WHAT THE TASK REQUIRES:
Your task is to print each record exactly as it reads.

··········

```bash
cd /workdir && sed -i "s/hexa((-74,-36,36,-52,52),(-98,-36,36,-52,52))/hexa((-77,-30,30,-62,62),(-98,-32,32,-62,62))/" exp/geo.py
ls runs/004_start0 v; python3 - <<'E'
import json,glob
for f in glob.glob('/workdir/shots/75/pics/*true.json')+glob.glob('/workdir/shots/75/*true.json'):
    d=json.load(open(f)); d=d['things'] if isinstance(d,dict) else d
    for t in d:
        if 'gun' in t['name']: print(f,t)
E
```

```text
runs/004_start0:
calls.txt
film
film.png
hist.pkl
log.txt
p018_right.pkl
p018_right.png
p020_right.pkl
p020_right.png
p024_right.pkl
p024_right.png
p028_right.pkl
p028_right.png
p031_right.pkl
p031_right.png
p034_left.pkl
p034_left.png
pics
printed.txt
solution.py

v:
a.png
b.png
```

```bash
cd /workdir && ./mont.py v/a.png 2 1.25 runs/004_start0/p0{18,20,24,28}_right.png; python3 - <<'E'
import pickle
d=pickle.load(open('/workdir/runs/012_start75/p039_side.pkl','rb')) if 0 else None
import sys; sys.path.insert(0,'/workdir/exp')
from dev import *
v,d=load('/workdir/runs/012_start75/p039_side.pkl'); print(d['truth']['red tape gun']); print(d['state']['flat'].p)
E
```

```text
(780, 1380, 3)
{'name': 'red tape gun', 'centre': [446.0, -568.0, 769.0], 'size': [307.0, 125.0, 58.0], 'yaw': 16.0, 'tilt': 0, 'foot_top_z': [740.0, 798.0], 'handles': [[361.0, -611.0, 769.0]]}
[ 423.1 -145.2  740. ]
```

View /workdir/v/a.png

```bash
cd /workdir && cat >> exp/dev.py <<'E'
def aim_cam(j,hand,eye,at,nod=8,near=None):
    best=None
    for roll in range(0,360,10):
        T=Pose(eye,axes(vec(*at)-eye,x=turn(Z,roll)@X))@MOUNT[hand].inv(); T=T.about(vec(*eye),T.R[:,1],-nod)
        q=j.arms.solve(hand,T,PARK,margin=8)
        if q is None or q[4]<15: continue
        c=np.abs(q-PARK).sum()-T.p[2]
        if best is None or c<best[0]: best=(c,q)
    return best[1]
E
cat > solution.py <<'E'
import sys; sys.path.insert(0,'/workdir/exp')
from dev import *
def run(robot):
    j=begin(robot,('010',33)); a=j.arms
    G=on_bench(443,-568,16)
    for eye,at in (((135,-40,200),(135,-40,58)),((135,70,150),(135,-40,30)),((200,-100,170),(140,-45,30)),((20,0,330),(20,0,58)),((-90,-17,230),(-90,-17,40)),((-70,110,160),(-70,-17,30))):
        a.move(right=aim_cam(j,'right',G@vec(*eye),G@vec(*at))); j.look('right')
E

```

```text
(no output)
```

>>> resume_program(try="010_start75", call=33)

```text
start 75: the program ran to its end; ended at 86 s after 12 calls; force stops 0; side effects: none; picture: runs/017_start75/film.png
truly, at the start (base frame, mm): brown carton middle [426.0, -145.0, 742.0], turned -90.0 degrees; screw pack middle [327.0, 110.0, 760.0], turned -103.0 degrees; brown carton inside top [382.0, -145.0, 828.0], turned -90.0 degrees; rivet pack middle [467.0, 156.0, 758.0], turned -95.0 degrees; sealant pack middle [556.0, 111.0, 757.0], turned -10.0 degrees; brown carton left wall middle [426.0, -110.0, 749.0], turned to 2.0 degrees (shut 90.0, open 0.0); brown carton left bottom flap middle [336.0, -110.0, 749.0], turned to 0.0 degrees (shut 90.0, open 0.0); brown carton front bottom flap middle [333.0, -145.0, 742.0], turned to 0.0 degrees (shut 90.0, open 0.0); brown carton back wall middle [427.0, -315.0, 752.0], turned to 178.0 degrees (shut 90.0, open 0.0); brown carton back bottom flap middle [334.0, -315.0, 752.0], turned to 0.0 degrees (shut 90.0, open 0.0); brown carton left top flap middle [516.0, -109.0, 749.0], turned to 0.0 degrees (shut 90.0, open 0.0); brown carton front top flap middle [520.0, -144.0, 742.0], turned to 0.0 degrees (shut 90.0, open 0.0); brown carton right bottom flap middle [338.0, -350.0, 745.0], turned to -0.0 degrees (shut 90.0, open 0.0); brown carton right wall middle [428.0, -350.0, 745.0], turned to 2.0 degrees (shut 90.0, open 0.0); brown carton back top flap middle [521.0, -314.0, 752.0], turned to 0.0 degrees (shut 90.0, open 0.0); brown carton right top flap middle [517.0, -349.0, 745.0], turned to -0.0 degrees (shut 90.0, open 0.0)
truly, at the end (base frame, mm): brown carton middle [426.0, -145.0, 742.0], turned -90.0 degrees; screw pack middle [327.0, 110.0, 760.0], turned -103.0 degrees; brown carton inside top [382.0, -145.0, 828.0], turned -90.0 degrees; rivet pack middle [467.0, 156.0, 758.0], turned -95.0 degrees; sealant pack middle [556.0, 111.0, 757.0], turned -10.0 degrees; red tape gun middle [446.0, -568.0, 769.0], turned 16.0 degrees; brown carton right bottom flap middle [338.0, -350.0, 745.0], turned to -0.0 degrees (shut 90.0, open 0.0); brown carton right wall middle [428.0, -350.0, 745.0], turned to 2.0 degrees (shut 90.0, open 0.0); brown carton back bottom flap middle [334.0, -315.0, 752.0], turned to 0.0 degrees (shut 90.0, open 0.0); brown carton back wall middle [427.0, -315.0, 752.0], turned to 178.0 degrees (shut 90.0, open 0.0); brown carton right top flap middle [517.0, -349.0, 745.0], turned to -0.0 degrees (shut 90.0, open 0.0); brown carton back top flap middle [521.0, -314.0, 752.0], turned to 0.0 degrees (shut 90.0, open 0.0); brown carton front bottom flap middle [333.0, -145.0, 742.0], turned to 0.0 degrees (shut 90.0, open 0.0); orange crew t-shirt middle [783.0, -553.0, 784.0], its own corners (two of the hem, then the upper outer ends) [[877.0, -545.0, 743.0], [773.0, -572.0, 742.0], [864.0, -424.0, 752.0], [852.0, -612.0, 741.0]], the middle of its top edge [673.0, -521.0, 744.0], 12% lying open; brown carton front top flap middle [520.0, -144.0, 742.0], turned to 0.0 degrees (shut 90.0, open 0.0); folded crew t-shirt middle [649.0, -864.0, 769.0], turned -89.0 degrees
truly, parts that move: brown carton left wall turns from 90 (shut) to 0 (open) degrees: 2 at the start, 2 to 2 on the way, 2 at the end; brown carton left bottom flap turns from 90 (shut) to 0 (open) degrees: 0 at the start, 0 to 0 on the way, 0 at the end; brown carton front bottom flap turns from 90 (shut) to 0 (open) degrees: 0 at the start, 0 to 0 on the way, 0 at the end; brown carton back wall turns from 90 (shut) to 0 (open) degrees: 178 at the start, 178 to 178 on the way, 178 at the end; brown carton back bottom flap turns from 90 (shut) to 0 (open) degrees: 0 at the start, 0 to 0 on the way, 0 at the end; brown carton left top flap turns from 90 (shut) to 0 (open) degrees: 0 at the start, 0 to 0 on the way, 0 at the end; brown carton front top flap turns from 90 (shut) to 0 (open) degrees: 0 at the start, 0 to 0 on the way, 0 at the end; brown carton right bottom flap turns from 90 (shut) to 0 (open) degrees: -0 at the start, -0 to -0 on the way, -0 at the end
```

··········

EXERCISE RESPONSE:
```bash
cd /workdir && sed -i "s/hexa((-74,-36,36,-52,52),(-98,-36,36,-52,52))/hexa((-77,-30,30,-62,62),(-98,-32,32,-62,62))/" exp/geo.py
ls runs/004_start0 v; python3 - <<'E'
import json,glob
for f in glob.glob('/workdir/shots/75/pics/*true.json')+glob.glob('/workdir/shots/75/*true.json'):
    d=json.load(open(f)); d=d['things'] if isinstance(d,dict) else d
    for t in d:
        if 'gun' in t['name']: print(f,t)
E
```

```text
runs/004_start0:
calls.txt
film
film.png
hist.pkl
log.txt
p018_right.pkl
p018_right.png
p020_right.pkl
p020_right.png
p024_right.pkl
p024_right.png
p028_right.pkl
p028_right.png
p031_right.pkl
p031_right.png
p034_left.pkl
p034_left.png
pics
printed.txt
solution.py

v:
a.png
b.png
```

```bash
cd /workdir && ./mont.py v/a.png 2 1.25 runs/004_start0/p0{18,20,24,28}_right.png; python3 - <<'E'
import pickle
d=pickle.load(open('/workdir/runs/012_start75/p039_side.pkl','rb')) if 0 else None
import sys; sys.path.insert(0,'/workdir/exp')
from dev import *
v,d=load('/workdir/runs/012_start75/p039_side.pkl'); print(d['truth']['red tape gun']); print(d['state']['flat'].p)
E
```

```text
(780, 1380, 3)
{'name': 'red tape gun', 'centre': [446.0, -568.0, 769.0], 'size': [307.0, 125.0, 58.0], 'yaw': 16.0, 'tilt': 0, 'foot_top_z': [740.0, 798.0], 'handles': [[361.0, -611.0, 769.0]]}
[ 423.1 -145.2  740. ]
```

View /workdir/v/a.png

```bash
cd /workdir && cat >> exp/dev.py <<'E'
def aim_cam(j,hand,eye,at,nod=8,near=None):
    best=None
    for roll in range(0,360,10):
        T=Pose(eye,axes(vec(*at)-eye,x=turn(Z,roll)@X))@MOUNT[hand].inv(); T=T.about(vec(*eye),T.R[:,1],-nod)
        q=j.arms.solve(hand,T,PARK,margin=8)
        if q is None or q[4]<15: continue
        c=np.abs(q-PARK).sum()-T.p[2]
        if best is None or c<best[0]: best=(c,q)
    return best[1]
E
cat > solution.py <<'E'
import sys; sys.path.insert(0,'/workdir/exp')
from dev import *
def run(robot):
    j=begin(robot,('010',33)); a=j.arms
    G=on_bench(443,-568,16)
    for eye,at in (((135,-40,200),(135,-40,58)),((135,70,150),(135,-40,30)),((200,-100,170),(140,-45,30)),((20,0,330),(20,0,58)),((-90,-17,230),(-90,-17,40)),((-70,110,160),(-70,-17,30))):
        a.move(right=aim_cam(j,'right',G@vec(*eye),G@vec(*at))); j.look('right')
E

```

```text
(no output)
```

>>> resume_program(try="010_start75", call=33)

```text
start 75: the program ran to its end; ended at 86 s after 12 calls; force stops 0; side effects: none; picture: runs/017_start75/film.png
truly, at the start (base frame, mm): brown carton middle [426.0, -145.0, 742.0], turned -90.0 degrees; screw pack middle [327.0, 110.0, 760.0], turned -103.0 degrees; brown carton inside top [382.0, -145.0, 828.0], turned -90.0 degrees; rivet pack middle [467.0, 156.0, 758.0], turned -95.0 degrees; sealant pack middle [556.0, 111.0, 757.0], turned -10.0 degrees; brown carton left wall middle [426.0, -110.0, 749.0], turned to 2.0 degrees (shut 90.0, open 0.0); brown carton left bottom flap middle [336.0, -110.0, 749.0], turned to 0.0 degrees (shut 90.0, open 0.0); brown carton front bottom flap middle [333.0, -145.0, 742.0], turned to 0.0 degrees (shut 90.0, open 0.0); brown carton back wall middle [427.0, -315.0, 752.0], turned to 178.0 degrees (shut 90.0, open 0.0); brown carton back bottom flap middle [334.0, -315.0, 752.0], turned to 0.0 degrees (shut 90.0, open 0.0); brown carton left top flap middle [516.0, -109.0, 749.0], turned to 0.0 degrees (shut 90.0, open 0.0); brown carton front top flap middle [520.0, -144.0, 742.0], turned to 0.0 degrees (shut 90.0, open 0.0); brown carton right bottom flap middle [338.0, -350.0, 745.0], turned to -0.0 degrees (shut 90.0, open 0.0); brown carton right wall middle [428.0, -350.0, 745.0], turned to 2.0 degrees (shut 90.0, open 0.0); brown carton back top flap middle [521.0, -314.0, 752.0], turned to 0.0 degrees (shut 90.0, open 0.0); brown carton right top flap middle [517.0, -349.0, 745.0], turned to -0.0 degrees (shut 90.0, open 0.0)
truly, at the end (base frame, mm): brown carton middle [426.0, -145.0, 742.0], turned -90.0 degrees; screw pack middle [327.0, 110.0, 760.0], turned -103.0 degrees; brown carton inside top [382.0, -145.0, 828.0], turned -90.0 degrees; rivet pack middle [467.0, 156.0, 758.0], turned -95.0 degrees; sealant pack middle [556.0, 111.0, 757.0], turned -10.0 degrees; red tape gun middle [446.0, -568.0, 769.0], turned 16.0 degrees; brown carton right bottom flap middle [338.0, -350.0, 745.0], turned to -0.0 degrees (shut 90.0, open 0.0); brown carton right wall middle [428.0, -350.0, 745.0], turned to 2.0 degrees (shut 90.0, open 0.0); brown carton back bottom flap middle [334.0, -315.0, 752.0], turned to 0.0 degrees (shut 90.0, open 0.0); brown carton back wall middle [427.0, -315.0, 752.0], turned to 178.0 degrees (shut 90.0, open 0.0); brown carton right top flap middle [517.0, -349.0, 745.0], turned to -0.0 degrees (shut 90.0, open 0.0); brown carton back top flap middle [521.0, -314.0, 752.0], turned to 0.0 degrees (shut 90.0, open 0.0); brown carton front bottom flap middle [333.0, -145.0, 742.0], turned to 0.0 degrees (shut 90.0, open 0.0); orange crew t-shirt middle [783.0, -553.0, 784.0], its own corners (two of the hem, then the upper outer ends) [[877.0, -545.0, 743.0], [773.0, -572.0, 742.0], [864.0, -424.0, 752.0], [852.0, -612.0, 741.0]], the middle of its top edge [673.0, -521.0, 744.0], 12% lying open; brown carton front top flap middle [520.0, -144.0, 742.0], turned to 0.0 degrees (shut 90.0, open 0.0); folded crew t-shirt middle [649.0, -864.0, 769.0], turned -89.0 degrees
truly, parts that move: brown carton left wall turns from 90 (shut) to 0 (open) degrees: 2 at the start, 2 to 2 on the way, 2 at the end; brown carton left bottom flap turns from 90 (shut) to 0 (open) degrees: 0 at the start, 0 to 0 on the way, 0 at the end; brown carton front bottom flap turns from 90 (shut) to 0 (open) degrees: 0 at the start, 0 to 0 on the way, 0 at the end; brown carton back wall turns from 90 (shut) to 0 (open) degrees: 178 at the start, 178 to 178 on the way, 178 at the end; brown carton back bottom flap turns from 90 (shut) to 0 (open) degrees: 0 at the start, 0 to 0 on the way, 0 at the end; brown carton left top flap turns from 90 (shut) to 0 (open) degrees: 0 at the start, 0 to 0 on the way, 0 at the end; brown carton front top flap turns from 90 (shut) to 0 (open) degrees: 0 at the start, 0 to 0 on the way, 0 at the end; brown carton right bottom flap turns from 90 (shut) to 0 (open) degrees: -0 at the start, -0 to -0 on the way, -0 at the end
```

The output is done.